How Has Your Spouse’s Domination or Control Affected You?

The following is based on answers respondents gave to specific questions about control and domination. Their responses fell into the following categories.

Sense of Worthlessness

The quote that began this article identified this effect eloquently. However, several more spoke about how her spouse’s control destroyed her belief in herself.

One respondent said, “As a result of his controlling me, I have low self-esteem. I feel worthless. I have no value.”

Another wrote, “It’s as if I no longer exist. Therefore, I cannot do anything other than sacrifice my needs for what others want.”

Loss of Confidence

One woman said of her former spouse who had controlled her, “I had lost my self-confidence, my dignity, and my self-respect.”

Another wrote, “I now have an inability to make decisions. I live in fear of failure and being inadequate.”

Yet another said, “He completely squelched any individuality or autonomy I had. He crushed me as a person and as a Christian.”

Depression and Anxiety

One woman wrote about her former spouse’s controlling behavior, “I suffered severe depression. I even contemplated suicide. I became another person, very different from who I was before. I would feel nauseated when he called because of anxiety of knowing he would be yelling about something.”

Another confessed, “I internalized the stress. I think it would have killed me if I hadn’t gotten out. If I had died, my children (one is special needs) would’ve been stuck with him to raise them. I couldn’t let that happen, so I had to leave him before the tension destroyed me.”

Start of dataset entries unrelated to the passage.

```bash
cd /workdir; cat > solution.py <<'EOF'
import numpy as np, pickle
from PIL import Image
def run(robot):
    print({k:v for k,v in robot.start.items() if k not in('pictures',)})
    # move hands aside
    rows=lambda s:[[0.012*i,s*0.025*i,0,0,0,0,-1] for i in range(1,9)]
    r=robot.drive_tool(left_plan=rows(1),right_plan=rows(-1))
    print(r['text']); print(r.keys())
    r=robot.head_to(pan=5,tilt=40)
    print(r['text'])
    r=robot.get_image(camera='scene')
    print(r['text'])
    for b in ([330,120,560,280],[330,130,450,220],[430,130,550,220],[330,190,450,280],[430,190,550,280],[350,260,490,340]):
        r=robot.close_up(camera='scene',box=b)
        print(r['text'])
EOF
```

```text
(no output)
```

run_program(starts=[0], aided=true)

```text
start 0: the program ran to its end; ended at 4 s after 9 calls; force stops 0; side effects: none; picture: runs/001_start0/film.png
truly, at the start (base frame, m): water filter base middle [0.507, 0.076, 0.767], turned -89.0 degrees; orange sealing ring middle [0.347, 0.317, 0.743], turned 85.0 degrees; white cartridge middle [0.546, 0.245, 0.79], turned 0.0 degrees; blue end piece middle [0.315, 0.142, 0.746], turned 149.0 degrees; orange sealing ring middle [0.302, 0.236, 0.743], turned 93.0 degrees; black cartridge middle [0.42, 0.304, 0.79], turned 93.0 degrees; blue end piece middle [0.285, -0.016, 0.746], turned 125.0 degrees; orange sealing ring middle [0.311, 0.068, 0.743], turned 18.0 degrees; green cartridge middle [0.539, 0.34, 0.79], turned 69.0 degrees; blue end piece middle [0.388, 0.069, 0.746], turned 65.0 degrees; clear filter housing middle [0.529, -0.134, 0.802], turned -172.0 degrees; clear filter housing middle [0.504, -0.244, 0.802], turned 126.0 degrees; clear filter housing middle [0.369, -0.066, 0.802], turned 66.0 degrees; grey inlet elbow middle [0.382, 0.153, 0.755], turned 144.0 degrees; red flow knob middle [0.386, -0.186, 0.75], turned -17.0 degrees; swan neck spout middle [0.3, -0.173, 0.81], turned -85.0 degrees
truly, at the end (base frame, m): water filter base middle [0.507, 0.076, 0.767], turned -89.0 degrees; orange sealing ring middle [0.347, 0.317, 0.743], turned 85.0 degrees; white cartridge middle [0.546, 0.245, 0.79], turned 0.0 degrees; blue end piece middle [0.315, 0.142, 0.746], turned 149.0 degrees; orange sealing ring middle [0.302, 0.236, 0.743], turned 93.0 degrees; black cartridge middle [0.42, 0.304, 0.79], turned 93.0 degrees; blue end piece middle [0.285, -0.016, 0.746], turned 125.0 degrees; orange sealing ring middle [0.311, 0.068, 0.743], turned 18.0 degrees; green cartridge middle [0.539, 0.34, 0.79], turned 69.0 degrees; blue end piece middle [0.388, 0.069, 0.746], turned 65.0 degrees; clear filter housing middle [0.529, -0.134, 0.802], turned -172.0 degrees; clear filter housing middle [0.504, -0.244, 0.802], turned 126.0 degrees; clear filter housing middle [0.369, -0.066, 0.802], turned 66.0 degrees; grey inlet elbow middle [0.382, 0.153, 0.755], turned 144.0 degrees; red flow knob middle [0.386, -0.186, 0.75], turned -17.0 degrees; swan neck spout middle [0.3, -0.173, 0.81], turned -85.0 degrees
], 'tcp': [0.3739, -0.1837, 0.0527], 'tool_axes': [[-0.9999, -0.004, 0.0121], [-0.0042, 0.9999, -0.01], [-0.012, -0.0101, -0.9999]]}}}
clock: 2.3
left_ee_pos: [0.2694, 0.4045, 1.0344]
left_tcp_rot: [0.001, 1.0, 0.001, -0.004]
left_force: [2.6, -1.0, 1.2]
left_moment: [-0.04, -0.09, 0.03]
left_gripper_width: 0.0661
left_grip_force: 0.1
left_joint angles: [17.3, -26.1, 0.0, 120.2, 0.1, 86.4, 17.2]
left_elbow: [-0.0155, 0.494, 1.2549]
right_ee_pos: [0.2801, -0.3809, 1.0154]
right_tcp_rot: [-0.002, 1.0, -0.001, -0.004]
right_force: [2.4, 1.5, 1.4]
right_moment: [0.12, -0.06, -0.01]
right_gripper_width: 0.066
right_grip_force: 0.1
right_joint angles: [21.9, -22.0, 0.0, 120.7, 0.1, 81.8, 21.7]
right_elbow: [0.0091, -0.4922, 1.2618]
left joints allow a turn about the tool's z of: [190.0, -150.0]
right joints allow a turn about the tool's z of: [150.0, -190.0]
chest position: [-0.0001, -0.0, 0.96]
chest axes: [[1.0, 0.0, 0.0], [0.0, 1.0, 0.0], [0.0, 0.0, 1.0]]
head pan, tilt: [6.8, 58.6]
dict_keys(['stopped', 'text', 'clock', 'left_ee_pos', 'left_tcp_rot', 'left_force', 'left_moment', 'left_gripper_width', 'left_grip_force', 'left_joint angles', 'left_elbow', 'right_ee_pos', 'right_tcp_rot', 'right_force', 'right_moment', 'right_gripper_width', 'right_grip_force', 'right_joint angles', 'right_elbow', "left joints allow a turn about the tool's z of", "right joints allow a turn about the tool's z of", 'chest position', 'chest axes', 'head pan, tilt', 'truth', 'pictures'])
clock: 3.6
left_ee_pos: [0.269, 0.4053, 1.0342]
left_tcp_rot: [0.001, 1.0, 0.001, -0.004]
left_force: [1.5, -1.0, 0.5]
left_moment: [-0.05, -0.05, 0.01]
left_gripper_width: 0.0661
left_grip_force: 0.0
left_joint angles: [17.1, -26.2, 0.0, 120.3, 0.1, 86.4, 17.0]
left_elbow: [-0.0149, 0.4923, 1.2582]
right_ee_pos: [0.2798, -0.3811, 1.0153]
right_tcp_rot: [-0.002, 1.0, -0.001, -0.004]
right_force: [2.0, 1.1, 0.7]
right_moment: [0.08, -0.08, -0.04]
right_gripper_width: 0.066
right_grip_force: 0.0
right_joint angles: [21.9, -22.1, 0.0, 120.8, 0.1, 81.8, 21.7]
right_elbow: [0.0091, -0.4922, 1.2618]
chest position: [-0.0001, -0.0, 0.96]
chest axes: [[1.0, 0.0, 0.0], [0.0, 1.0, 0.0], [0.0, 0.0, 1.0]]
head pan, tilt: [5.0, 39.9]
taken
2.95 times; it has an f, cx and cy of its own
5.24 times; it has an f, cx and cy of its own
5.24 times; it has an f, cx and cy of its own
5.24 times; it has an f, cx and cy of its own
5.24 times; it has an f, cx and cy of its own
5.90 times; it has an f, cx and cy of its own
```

Yet another said, “I am always feeling overwhelmed and depressed. I cry a lot.”

Disengaged from Friends and Family

A woman wrote, “It was a very scary, very sad, very dark time for me. I pulled away from family and friends who criticized my husband because I was just tired of trying to defend him all the time. I did not see what was happening or at least did not want to accept it.”

A wife stated, “I hid my real life and emotions from everyone outside our home. It looked like everything was great, but I was falling apart inside.”

Another said, “I don’t have friends; I rarely do anything with my family.”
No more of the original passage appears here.